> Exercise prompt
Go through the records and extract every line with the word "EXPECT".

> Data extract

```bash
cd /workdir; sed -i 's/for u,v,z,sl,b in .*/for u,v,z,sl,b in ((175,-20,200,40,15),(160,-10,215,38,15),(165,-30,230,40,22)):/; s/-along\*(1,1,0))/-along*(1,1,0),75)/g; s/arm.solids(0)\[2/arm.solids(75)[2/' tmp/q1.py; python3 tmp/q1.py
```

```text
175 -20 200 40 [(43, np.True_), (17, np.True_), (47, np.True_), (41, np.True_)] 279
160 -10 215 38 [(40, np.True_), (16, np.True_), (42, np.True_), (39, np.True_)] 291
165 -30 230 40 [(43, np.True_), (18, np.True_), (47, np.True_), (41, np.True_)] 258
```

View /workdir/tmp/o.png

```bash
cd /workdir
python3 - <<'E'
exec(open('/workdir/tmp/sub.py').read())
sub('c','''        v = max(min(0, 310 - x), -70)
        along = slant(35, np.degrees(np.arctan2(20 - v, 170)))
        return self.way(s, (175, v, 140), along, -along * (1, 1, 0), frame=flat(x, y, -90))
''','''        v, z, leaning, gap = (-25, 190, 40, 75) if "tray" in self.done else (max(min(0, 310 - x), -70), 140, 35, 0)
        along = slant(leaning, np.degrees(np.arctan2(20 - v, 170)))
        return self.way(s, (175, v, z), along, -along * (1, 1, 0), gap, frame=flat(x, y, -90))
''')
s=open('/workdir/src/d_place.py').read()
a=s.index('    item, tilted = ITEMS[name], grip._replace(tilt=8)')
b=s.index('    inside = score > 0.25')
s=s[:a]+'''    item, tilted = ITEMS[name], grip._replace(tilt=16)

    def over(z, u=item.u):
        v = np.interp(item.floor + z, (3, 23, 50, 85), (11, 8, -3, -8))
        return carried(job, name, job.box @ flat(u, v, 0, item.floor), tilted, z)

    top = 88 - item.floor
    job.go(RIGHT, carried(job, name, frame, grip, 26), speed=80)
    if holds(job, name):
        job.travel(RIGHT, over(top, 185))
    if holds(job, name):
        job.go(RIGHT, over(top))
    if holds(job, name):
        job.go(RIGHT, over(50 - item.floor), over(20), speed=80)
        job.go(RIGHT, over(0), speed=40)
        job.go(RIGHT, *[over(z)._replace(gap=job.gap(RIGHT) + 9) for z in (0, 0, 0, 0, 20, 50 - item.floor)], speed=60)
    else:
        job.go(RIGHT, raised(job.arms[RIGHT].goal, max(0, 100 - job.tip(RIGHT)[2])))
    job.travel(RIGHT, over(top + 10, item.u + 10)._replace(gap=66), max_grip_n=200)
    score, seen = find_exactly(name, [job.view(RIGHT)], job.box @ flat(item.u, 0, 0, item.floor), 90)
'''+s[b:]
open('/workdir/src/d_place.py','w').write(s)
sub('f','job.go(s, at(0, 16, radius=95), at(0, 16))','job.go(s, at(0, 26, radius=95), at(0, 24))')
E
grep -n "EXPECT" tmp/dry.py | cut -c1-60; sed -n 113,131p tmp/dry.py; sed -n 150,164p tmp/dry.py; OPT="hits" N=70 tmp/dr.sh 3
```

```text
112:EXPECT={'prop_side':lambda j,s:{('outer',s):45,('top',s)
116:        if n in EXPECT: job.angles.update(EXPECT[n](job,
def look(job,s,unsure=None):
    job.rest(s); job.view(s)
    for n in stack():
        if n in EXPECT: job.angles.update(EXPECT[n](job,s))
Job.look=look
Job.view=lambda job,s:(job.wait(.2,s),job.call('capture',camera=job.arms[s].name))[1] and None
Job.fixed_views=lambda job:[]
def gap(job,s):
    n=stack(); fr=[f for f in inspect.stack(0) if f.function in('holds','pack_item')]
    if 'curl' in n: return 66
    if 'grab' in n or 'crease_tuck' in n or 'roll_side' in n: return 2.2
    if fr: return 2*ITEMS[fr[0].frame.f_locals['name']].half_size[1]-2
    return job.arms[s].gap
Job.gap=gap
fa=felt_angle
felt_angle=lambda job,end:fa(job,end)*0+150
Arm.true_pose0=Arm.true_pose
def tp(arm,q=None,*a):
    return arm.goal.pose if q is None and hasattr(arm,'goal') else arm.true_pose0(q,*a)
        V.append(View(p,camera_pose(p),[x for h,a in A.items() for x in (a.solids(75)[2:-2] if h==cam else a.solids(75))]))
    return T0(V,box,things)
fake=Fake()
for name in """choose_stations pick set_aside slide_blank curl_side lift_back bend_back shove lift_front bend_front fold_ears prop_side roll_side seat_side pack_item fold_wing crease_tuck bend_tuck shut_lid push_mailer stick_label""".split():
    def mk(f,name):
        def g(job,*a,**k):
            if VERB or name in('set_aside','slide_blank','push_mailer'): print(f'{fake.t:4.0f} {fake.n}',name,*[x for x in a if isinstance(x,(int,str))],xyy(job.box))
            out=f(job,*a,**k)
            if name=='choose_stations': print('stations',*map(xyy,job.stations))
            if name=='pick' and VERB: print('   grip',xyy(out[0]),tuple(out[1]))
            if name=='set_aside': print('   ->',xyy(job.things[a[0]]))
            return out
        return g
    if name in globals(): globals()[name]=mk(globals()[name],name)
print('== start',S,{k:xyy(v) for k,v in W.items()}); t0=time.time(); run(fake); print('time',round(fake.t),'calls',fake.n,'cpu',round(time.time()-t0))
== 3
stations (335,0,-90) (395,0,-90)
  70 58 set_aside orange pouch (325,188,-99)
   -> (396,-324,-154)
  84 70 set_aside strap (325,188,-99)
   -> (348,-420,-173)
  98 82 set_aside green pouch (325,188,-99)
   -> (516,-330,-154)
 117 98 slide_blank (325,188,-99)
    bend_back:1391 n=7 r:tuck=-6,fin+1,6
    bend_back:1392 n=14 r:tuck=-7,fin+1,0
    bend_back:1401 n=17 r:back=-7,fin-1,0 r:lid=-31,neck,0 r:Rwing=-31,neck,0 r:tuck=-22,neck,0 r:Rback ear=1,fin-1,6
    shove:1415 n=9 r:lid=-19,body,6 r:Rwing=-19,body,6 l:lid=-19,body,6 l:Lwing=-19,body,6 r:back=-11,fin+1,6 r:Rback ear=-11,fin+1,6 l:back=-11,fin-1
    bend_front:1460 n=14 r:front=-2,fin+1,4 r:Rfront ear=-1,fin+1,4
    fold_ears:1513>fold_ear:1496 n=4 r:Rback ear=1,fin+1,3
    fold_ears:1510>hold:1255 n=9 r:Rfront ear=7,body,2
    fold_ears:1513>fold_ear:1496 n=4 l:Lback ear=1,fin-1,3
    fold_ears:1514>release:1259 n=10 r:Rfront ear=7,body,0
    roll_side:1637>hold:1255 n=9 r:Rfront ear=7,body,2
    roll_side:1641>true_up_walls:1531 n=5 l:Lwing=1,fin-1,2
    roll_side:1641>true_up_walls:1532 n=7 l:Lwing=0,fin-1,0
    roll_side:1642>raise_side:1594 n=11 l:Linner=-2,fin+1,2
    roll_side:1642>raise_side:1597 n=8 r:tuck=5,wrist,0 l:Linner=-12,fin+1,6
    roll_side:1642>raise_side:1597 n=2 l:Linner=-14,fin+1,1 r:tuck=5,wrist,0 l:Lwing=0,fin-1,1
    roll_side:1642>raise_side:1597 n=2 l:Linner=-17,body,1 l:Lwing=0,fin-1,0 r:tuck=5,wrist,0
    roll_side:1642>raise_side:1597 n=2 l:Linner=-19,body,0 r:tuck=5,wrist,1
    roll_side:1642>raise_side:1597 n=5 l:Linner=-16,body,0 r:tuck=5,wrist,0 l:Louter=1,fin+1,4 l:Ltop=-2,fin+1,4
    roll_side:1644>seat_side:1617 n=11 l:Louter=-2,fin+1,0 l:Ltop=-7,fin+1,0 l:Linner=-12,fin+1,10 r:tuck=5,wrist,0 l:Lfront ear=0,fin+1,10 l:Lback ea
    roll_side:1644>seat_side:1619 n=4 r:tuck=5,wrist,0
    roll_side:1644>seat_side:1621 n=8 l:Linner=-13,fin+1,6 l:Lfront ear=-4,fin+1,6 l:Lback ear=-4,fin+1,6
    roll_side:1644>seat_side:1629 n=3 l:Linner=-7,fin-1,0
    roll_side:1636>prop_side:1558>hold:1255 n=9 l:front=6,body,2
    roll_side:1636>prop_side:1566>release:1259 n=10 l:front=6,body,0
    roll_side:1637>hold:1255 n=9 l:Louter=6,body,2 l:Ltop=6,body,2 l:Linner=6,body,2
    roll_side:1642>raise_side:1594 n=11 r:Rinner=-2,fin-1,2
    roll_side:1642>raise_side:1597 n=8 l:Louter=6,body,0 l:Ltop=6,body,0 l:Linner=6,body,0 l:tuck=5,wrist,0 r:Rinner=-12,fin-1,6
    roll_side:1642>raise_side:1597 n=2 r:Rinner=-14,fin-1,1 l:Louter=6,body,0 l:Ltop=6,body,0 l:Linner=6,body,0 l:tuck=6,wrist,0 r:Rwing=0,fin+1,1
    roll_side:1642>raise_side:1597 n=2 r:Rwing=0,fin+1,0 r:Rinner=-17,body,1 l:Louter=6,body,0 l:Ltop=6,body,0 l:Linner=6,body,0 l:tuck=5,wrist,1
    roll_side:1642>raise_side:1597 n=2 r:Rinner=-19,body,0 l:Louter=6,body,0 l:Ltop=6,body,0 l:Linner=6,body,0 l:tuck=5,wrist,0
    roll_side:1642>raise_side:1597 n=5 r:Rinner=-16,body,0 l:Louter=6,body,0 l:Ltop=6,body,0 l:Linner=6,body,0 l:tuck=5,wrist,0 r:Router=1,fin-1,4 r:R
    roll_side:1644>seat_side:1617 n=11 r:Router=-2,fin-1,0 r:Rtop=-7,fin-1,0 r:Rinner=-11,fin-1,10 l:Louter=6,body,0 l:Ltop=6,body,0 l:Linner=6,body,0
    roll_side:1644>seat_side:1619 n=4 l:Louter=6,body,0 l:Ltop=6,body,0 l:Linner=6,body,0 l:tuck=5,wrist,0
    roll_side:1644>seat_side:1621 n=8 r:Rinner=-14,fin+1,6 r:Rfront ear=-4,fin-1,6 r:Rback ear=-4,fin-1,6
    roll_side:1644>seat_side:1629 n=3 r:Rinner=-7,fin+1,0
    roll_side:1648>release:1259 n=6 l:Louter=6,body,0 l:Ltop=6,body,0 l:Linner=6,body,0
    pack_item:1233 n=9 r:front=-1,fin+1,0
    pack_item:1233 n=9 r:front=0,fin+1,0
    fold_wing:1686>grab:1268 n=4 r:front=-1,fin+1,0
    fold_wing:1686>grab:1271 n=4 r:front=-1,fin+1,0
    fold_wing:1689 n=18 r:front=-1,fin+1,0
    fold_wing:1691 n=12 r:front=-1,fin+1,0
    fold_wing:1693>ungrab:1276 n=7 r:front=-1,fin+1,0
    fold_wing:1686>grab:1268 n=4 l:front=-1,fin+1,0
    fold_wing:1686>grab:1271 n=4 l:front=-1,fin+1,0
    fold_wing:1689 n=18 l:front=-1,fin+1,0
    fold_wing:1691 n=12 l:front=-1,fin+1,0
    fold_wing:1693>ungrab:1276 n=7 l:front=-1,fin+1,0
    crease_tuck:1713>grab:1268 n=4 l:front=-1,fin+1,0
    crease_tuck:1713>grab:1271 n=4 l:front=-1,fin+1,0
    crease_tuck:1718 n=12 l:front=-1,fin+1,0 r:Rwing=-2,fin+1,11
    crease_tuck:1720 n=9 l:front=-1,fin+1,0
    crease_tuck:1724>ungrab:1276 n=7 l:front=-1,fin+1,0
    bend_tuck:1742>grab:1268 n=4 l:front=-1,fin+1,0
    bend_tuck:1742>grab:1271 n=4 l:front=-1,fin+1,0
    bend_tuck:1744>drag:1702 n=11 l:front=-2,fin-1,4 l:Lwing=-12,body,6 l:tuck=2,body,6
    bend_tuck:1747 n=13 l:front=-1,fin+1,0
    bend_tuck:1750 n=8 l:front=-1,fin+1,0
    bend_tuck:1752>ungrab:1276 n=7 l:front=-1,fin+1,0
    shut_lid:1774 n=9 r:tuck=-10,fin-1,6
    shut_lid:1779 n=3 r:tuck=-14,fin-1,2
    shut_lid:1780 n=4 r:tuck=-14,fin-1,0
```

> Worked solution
grep -n "EXPECT" tmp/dry.py | cut -c1-60; sed -n 113,131p tmp/dry.py; sed -n 150,164p tmp/dry.py; OPT="hits" N=70 tmp/dr.sh 3
112:EXPECT={'prop_side':lambda j,s:{('outer',s):45,('top',s)
116:        if n in EXPECT: job.angles.update(EXPECT[n](job,
        if n in EXPECT: job.angles.update(EXPECT[n](job,s))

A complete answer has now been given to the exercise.